The 2013-14 Portsmouth Little Theater season begins in October with a performance of Alfred Hitchcock’s “The 39 Steps,” directed by Jim Hays.


“It’s not a typical Alfred Hitchcock. It’s a melodrama. Four actors play 250 different characters. It is fascinating, and it is a very tech-heavy show. There’s some crazy things that are going to happen on this stage, and I can guarantee Jason Chaney is going to make sure they do,” Smith said.


Auditions for cast and backstage crew for “The 39 Steps” will be Aug. 26-27 at 7 p.m. The show opens the season with its first performances Oct. 25-26 at 7:30 p.m., followed by shows Nov. 1-2 at 7:30 p.m.


Following is the theater’s Christmas performance, honoring the very first Portsmouth Little Theater director Barbara Robinson by performing her international best-selling Christmas story, “The Best Christmas Pageant Ever.”


Robinson was born in Portsmouth and burst onto the scene in 1972 with her book, “The Best Christmas Pageant Ever.” Now considered a classic, the story has been made into a perennially rebroadcast TV movie and a play. “The Best Christmas Pageant Ever” was followed by “My Brother Louis Measures Worms: And Other Louis Stories” in 1988, then “The Best School Year Ever” in 1994, and “The Best Halloween Ever” in 2004.


“We chose ‘The Best Christmas Pageant Ever’ because Barbara Robinson directed the very first show at Portsmouth Little Theater 65 years ago,” Smith said. “We haven’t done the show for a long time, and it is a great show. It is a hilarious show.”


The Portsmouth Little Theater performance, directed by Melanie Manchester, and assisted by Aundrea Perkins, will be Dec. 6, 7, 13, and 14, at 7:30 p.m.; with one matinee Dec. 15 at 2 p.m. The theater had planned to invite Robinson to attend their performance, but Robinson passed away Tuesday, July 9. She was 85 years old and was living in Berwyn, Penn., at the time of her death.


In February, the theater will present a performance of the classic Rodgers & Hammerstein musical “South Pacific,” directed by Jason Chaney with Musical Direction by Linda Tieman. The theater will perform “South Pacific” Feb. 14, 15, 21 and 22 at 7:30 p.m., and Feb. 16 and 22 at 2 p.m.


The Portsmouth Little Theater then will wrap up its next season with the comedy “Art,” by last season’s “God of Carnage” playwright Yasmina Reza, and directed by directed by Michael Stapleton. In the story, three friends discuss the exorbitant purchase of a piece of art that seems to be a blank canvas. “Art” will be performed at the Portsmouth Little Theater June 6, 7, 13 and 14 at 7:30 p.m.


“I’m super excited about this season. I think it has something for everyone.
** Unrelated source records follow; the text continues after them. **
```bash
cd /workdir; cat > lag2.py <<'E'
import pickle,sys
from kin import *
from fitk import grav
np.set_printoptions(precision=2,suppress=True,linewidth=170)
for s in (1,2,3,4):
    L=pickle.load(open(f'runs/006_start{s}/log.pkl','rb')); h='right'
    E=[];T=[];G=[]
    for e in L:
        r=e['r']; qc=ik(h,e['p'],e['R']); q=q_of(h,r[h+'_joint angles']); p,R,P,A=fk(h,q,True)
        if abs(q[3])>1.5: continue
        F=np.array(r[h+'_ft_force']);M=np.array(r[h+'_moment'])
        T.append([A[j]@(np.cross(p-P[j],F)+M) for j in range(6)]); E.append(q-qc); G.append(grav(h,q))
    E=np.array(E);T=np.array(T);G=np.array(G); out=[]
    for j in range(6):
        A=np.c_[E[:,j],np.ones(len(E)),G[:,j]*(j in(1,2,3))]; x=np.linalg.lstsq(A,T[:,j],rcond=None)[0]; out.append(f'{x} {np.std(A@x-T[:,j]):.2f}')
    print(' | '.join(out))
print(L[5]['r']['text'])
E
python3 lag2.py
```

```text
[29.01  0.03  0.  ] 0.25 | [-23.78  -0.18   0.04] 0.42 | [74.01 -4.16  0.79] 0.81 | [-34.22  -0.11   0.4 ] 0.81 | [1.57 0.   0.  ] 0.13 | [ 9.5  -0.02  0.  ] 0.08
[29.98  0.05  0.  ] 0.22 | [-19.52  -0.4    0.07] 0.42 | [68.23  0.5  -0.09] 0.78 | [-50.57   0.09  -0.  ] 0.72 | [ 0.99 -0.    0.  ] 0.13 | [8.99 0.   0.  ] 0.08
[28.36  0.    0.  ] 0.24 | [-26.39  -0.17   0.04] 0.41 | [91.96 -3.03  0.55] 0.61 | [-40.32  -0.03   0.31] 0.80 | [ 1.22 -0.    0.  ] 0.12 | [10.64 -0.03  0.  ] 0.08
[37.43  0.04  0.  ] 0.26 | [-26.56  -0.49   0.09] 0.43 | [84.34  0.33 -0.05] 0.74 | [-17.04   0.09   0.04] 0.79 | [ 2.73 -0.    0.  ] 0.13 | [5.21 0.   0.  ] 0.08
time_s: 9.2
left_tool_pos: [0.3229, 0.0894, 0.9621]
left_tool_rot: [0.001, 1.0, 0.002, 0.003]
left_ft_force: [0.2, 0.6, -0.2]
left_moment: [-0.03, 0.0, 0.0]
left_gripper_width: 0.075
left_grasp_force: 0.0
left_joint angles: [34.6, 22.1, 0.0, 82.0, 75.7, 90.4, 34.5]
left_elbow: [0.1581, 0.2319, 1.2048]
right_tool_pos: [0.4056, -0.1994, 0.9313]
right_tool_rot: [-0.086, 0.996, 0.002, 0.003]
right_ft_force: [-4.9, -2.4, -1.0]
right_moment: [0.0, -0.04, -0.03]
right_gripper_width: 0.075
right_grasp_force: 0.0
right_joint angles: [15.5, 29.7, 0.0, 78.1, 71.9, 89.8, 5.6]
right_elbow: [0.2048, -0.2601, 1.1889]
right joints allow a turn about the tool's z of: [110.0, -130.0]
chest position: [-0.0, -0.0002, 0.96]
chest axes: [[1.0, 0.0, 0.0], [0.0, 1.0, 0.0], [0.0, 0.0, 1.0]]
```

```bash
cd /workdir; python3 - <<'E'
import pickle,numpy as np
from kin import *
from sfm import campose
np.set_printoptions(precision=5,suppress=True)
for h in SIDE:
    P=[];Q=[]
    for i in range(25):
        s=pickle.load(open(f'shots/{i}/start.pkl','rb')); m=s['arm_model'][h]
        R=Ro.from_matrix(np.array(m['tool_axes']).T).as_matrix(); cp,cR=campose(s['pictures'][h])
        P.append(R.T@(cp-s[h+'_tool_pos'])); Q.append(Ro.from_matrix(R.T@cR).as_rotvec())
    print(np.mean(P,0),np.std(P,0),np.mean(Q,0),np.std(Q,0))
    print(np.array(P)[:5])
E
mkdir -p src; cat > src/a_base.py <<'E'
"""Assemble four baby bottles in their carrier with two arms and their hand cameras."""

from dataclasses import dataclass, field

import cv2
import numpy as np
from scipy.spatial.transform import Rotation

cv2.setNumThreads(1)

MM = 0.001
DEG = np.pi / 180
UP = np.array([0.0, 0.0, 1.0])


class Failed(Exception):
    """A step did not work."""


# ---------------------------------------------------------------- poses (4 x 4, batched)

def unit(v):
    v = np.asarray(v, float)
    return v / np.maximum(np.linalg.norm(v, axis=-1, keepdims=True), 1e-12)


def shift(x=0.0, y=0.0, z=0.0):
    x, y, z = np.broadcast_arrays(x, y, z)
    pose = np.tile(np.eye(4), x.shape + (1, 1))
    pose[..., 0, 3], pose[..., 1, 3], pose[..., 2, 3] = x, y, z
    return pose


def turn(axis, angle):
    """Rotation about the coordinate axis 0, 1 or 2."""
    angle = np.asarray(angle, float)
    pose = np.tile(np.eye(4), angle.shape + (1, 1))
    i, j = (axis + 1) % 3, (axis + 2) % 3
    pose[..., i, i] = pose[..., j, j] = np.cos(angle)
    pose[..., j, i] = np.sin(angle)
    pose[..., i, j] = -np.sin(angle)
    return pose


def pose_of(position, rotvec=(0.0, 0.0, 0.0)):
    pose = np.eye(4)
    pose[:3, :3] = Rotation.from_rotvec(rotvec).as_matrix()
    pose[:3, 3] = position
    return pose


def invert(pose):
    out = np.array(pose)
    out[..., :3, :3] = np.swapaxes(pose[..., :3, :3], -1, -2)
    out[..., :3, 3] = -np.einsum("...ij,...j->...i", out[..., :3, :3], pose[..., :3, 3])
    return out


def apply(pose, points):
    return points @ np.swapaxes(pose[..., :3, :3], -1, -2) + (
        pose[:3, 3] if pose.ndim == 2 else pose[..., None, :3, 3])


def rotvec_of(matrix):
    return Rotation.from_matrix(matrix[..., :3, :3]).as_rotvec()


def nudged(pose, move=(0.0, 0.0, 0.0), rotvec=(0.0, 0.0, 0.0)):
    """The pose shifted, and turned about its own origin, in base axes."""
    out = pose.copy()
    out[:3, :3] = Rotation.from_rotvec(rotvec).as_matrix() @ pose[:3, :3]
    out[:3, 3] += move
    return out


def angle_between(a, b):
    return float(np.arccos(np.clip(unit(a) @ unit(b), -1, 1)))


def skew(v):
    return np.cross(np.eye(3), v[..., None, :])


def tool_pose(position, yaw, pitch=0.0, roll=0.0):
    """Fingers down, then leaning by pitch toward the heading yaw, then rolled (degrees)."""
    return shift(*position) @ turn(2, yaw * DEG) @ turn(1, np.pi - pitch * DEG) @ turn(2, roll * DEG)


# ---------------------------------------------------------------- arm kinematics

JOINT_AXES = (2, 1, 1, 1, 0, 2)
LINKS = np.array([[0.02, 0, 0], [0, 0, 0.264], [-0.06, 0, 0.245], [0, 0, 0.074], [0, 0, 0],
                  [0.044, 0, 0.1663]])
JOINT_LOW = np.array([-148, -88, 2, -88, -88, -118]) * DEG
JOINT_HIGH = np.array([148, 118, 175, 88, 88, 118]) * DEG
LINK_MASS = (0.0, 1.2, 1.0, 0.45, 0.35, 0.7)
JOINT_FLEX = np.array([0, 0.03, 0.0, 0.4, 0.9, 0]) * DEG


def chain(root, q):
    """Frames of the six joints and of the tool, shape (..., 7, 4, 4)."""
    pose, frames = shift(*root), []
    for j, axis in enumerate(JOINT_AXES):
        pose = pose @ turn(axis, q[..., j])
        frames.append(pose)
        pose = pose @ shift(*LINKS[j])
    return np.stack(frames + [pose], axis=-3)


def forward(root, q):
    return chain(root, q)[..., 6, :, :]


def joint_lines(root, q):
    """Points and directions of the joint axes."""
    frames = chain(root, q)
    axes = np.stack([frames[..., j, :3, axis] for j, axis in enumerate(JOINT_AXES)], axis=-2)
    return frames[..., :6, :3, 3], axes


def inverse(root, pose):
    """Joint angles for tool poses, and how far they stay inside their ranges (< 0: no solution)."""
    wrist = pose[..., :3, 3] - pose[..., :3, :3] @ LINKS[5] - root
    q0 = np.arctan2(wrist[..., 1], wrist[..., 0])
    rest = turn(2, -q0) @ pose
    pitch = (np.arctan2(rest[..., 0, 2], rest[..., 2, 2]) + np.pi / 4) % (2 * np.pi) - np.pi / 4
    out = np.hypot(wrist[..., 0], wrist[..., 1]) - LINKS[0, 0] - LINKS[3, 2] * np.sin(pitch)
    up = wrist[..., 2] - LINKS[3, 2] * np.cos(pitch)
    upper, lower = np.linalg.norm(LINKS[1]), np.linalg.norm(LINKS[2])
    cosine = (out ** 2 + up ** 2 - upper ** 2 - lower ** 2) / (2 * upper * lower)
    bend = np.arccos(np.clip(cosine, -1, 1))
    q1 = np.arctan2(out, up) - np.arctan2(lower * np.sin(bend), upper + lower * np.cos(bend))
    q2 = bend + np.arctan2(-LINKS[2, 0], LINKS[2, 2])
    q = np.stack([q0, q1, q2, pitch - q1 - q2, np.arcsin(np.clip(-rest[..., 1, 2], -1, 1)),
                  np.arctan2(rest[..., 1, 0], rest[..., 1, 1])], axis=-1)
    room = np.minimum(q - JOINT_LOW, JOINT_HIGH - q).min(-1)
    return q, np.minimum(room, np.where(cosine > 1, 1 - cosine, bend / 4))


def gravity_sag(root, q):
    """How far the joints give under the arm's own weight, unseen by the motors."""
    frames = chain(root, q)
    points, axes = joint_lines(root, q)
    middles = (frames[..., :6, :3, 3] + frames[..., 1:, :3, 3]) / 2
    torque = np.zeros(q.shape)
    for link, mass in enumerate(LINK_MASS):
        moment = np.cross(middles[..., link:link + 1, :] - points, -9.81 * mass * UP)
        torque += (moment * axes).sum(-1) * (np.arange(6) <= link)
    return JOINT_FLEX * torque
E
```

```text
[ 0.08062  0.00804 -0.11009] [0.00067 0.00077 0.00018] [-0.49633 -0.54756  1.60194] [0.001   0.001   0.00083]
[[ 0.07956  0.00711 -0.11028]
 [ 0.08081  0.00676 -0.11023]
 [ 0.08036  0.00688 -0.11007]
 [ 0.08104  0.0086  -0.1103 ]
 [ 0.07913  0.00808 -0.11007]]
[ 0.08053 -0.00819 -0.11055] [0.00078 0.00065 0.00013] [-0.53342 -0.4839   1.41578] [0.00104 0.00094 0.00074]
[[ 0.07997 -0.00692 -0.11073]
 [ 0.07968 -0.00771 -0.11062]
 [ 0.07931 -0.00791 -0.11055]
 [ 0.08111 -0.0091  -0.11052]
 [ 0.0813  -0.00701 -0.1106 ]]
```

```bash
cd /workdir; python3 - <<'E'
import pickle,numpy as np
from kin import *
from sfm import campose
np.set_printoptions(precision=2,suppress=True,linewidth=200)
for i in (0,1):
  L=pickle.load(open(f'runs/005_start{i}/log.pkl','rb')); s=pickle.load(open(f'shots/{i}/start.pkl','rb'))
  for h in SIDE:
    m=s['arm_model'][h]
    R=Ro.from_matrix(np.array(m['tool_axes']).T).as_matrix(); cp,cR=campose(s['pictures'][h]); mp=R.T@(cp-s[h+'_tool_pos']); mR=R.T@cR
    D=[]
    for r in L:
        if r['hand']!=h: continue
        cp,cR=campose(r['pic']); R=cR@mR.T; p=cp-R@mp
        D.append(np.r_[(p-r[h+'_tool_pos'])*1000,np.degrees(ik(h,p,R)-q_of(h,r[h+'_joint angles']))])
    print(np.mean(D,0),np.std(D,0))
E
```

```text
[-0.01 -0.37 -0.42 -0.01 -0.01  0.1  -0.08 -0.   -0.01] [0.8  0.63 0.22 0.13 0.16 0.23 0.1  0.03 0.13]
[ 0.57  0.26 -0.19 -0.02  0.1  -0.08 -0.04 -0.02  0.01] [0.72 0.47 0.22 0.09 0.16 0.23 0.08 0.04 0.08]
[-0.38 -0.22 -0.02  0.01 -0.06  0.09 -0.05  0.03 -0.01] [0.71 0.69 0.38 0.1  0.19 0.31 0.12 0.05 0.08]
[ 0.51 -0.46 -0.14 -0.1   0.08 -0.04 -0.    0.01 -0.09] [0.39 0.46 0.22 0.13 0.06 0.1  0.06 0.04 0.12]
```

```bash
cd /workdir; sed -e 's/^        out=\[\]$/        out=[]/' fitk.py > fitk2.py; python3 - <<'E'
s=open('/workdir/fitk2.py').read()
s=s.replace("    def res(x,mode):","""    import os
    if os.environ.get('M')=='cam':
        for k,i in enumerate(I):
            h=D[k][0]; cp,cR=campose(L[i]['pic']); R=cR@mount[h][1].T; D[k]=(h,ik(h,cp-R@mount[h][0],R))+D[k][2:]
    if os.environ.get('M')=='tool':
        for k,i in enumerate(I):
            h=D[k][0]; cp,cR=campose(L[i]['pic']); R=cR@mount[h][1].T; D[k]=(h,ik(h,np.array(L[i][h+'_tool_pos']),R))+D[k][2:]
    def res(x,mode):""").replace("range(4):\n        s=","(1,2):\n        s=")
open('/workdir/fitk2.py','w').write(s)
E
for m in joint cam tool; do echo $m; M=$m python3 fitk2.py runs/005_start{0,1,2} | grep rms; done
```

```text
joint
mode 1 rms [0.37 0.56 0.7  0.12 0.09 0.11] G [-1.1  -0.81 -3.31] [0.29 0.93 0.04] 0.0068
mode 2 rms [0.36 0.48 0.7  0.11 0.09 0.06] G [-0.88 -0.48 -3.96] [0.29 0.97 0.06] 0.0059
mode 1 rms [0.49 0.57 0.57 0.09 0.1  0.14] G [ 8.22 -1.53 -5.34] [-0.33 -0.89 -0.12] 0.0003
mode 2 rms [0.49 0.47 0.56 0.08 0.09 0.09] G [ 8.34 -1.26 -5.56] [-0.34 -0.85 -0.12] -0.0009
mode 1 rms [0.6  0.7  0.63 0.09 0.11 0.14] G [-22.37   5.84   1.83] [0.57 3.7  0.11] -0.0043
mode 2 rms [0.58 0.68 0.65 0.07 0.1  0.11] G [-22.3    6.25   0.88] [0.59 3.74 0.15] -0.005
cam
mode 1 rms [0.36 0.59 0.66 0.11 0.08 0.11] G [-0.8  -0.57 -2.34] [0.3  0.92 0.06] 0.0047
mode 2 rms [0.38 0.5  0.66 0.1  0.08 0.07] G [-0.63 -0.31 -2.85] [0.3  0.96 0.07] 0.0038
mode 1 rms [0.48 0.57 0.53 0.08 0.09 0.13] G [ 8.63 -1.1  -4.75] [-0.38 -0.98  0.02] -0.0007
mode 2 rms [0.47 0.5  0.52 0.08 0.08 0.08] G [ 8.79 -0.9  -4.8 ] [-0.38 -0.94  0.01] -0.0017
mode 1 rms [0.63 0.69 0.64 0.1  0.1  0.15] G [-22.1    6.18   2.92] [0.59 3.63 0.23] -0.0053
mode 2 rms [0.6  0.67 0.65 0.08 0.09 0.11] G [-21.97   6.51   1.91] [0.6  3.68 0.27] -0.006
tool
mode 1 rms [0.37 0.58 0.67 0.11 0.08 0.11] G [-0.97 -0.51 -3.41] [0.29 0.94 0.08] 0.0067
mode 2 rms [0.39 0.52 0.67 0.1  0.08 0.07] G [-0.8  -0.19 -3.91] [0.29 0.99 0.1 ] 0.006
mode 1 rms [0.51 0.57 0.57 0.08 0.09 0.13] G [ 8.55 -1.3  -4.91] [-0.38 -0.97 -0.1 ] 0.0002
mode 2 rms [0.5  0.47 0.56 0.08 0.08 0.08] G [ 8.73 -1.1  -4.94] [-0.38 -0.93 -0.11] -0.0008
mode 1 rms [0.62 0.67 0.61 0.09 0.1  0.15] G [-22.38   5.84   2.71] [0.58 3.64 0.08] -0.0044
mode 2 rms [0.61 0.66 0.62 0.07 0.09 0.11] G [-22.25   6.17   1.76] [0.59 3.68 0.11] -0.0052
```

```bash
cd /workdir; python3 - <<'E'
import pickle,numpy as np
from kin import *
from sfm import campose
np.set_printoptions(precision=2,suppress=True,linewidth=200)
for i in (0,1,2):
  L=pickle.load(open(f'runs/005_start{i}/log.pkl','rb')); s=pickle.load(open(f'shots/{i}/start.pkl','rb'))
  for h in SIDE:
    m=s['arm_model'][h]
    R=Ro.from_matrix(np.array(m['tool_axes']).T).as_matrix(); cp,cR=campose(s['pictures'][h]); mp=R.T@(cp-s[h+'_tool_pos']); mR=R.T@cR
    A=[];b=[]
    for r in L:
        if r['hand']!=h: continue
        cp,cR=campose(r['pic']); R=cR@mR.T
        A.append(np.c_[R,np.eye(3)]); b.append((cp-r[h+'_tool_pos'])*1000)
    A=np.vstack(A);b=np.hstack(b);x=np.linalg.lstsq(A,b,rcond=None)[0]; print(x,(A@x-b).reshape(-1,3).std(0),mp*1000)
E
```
There’s some classics and some cutting-edge — I mean, ‘Art’ is pushing the envelope a little bit. They’re all going to be fantastic. We couldn’t go wrong with any of them,” Smith said.


Season tickets will be available to season ticket members first, in September, and tickets for individual shows will be available to the general public before the performances. Audition dates for each show and season ticket information, as well as individual show tickets, will be available on the theatre’s website www.pltlive.com.